The future isn’t going to be getting users to develop topic maps but your use of topic maps (and other tools) to create data products of interest to users.

Think of it as being the difference between selling oil change equipment versus being the local Jiffy Lube. (Sorry, for non-U.S. residents, Jiffy Lube is a chain of oil change and other services. Some 2,000 locations in the North America.) I dare say that Jiffy Lube and its competitors do more auto services than users of oil change equipment.

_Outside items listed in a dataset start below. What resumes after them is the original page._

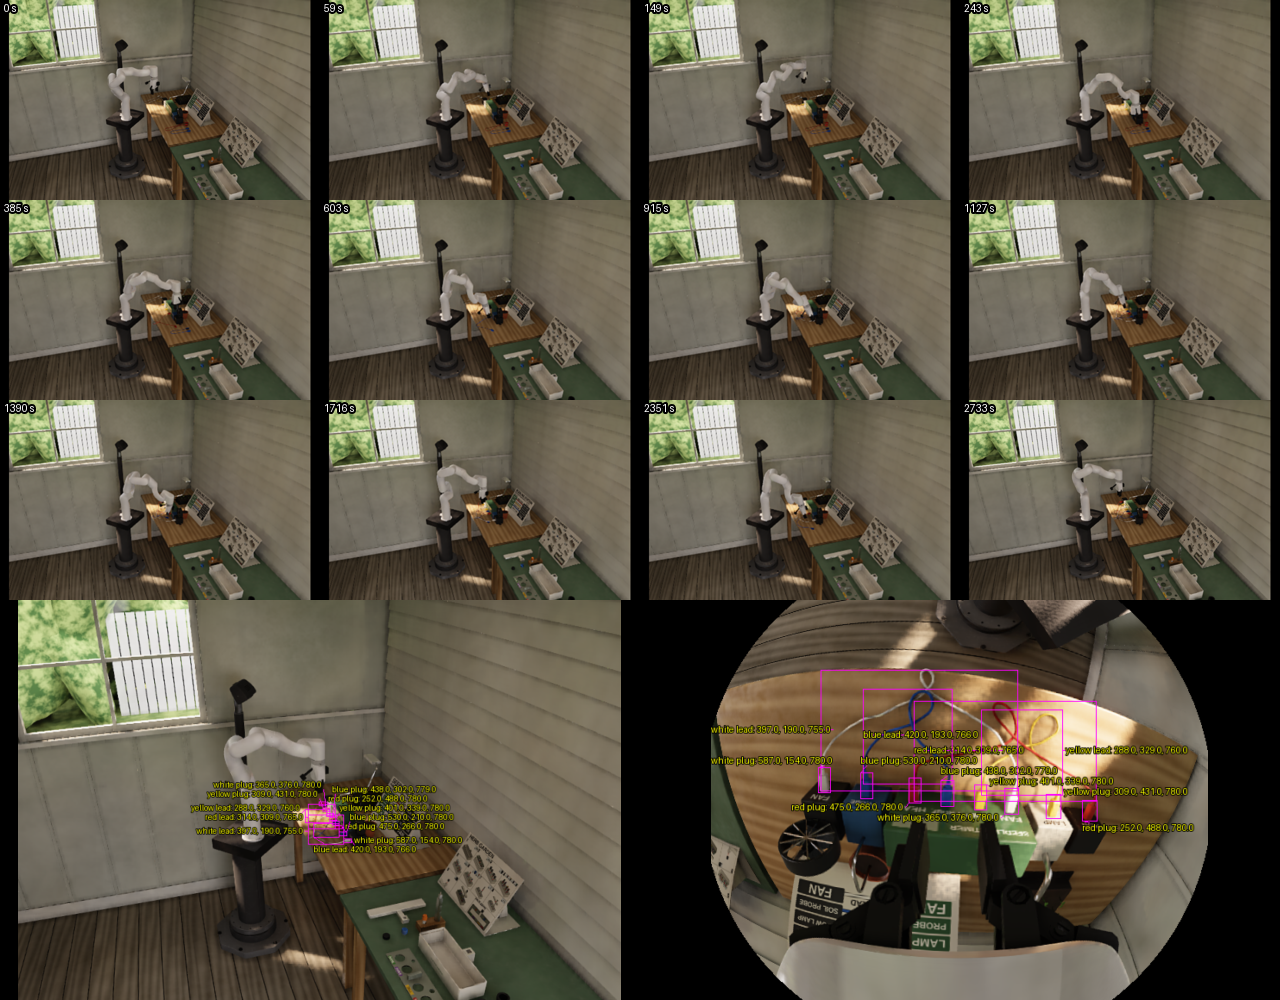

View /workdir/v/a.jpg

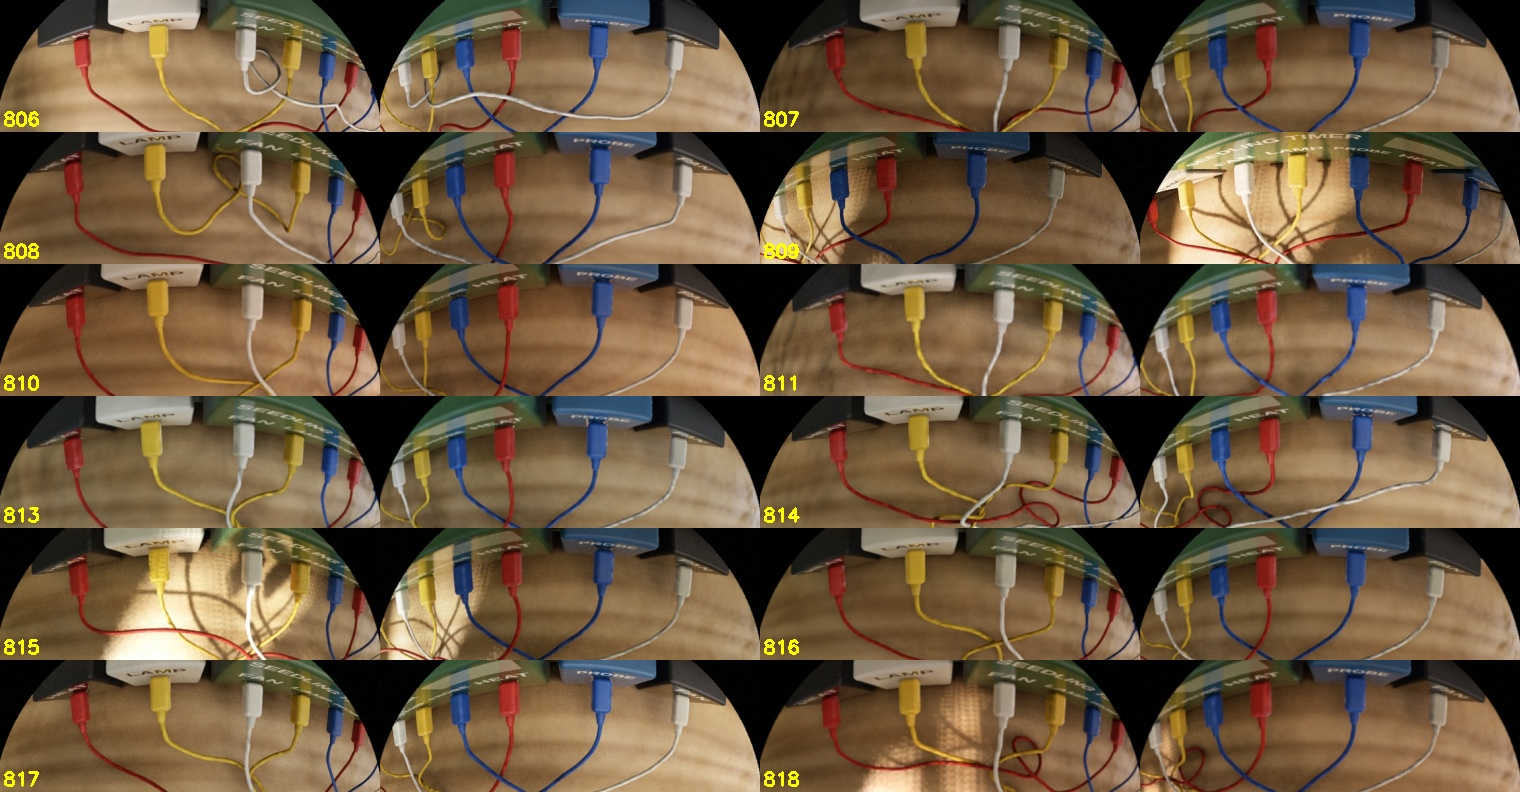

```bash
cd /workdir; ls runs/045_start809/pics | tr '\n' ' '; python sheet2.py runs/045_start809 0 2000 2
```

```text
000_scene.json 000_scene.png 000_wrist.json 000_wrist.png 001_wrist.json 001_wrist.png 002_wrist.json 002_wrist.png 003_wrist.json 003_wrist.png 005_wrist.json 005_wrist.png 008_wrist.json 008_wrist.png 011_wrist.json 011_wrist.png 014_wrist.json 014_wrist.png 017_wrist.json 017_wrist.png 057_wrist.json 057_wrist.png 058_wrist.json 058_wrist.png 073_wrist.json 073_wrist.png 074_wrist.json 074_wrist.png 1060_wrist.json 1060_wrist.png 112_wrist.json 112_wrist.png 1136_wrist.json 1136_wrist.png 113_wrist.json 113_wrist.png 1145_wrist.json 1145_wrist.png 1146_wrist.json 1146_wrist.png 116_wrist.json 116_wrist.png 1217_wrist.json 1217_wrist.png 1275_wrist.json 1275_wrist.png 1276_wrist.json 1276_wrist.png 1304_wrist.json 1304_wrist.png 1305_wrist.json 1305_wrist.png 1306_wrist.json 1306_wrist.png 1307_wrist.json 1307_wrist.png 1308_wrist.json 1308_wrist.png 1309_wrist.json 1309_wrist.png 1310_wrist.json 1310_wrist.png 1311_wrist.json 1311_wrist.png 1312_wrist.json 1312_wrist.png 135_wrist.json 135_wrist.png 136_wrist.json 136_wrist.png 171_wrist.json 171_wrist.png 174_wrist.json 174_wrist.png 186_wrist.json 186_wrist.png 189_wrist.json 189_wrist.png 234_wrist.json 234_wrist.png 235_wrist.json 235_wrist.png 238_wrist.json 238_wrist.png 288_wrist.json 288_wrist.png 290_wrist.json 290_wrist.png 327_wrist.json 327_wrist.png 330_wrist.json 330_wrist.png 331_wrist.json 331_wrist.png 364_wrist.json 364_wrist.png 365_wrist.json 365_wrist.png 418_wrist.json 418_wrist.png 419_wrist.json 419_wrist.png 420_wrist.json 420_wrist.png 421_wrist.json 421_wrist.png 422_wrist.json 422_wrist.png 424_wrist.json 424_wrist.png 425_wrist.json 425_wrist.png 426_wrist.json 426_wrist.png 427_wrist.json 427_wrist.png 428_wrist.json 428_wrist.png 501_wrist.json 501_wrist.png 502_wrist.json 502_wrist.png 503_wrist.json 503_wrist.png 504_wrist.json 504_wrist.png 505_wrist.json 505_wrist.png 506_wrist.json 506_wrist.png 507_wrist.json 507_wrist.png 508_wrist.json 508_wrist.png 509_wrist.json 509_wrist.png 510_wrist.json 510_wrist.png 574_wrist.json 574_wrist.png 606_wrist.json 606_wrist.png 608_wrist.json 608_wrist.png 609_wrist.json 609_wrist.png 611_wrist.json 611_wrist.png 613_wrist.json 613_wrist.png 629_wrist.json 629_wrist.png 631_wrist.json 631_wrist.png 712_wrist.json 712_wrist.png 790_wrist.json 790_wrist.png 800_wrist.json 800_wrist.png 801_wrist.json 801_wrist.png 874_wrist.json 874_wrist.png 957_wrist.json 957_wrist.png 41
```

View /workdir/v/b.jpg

Integration Imperatives Around Complex Big Data

Filed under: BigData,Data as Service (DaaS),Data Integration,Marketing — Patrick Durusau @ 6:52 pm

Integration Imperatives Around Complex Big Data

  • Informatica Corporation (NASDAQ: INFA), the world’s number one independent provider of data integration software, today announced the availability of a new research report from the Aberdeen Group that shows how organizations can get the most from their data integration assets in the face of rapidly growing data volumes and increasing data complexity.
  • Entitled: Future Integration Needs: Embracing Complex Data, the Aberdeen report reveals that:
    • Big Data is the new reality – In 2010, organizations experienced a staggering average data volume growth of 40 percent.
    • XML adoption has increased dramatically – XML is the most common semi-structured data source that organizations integrate. 74 percent of organizations are integrating XML from external sources. 66 percent of organizations are integrating XML from internal sources.
    • Data complexity is skyrocketing – In the next 12 months enterprises plan to introduce more complex unstructured data sources – including office productivity documents, email, web content and social media data – than any other data type.
    • External data sources are proliferating – On average, organizations are integrating 14 external data sources, up from 11 a year ago.
    • Integration costs are rising – As integration of external data rises, it continues to be a labor- and cost-intensive task, with organizations integrating external sources spending 25 percent of their total integration budget in this area.
  • For example, according to Aberdeen, organizations that have effectively integrated complex data are able to:
    • Use up to 50 percent larger data sets for business intelligence and analytics.
    • Integrate twice as successfully external unstructured data into business processes (40 percent vs. 19 percent).
    • Deliver critical information in the required time window 2.5 times more often via automated data refresh.
    • Slash the incidence of errors in their data almost in half compared to organizations relying on manual intervention when performing data updates and refreshes.
    • Spend an average of 43 percent less on integration software (based on 2010 spend).
    • Develop integration competence more quickly with significantly lower services and support expenditures, resulting in less costly business results.

I like the 25% of data integration budgets being spend on integrating external data. Imagine making that easier for enterprises with a topic map based service.

Maybe “Data as service (DaaS)” will evolve from simply being data delivery to dynamic integration of data from multiple sources. Where currency, reliability, composition, and other features of the data are on a sliding scale of value.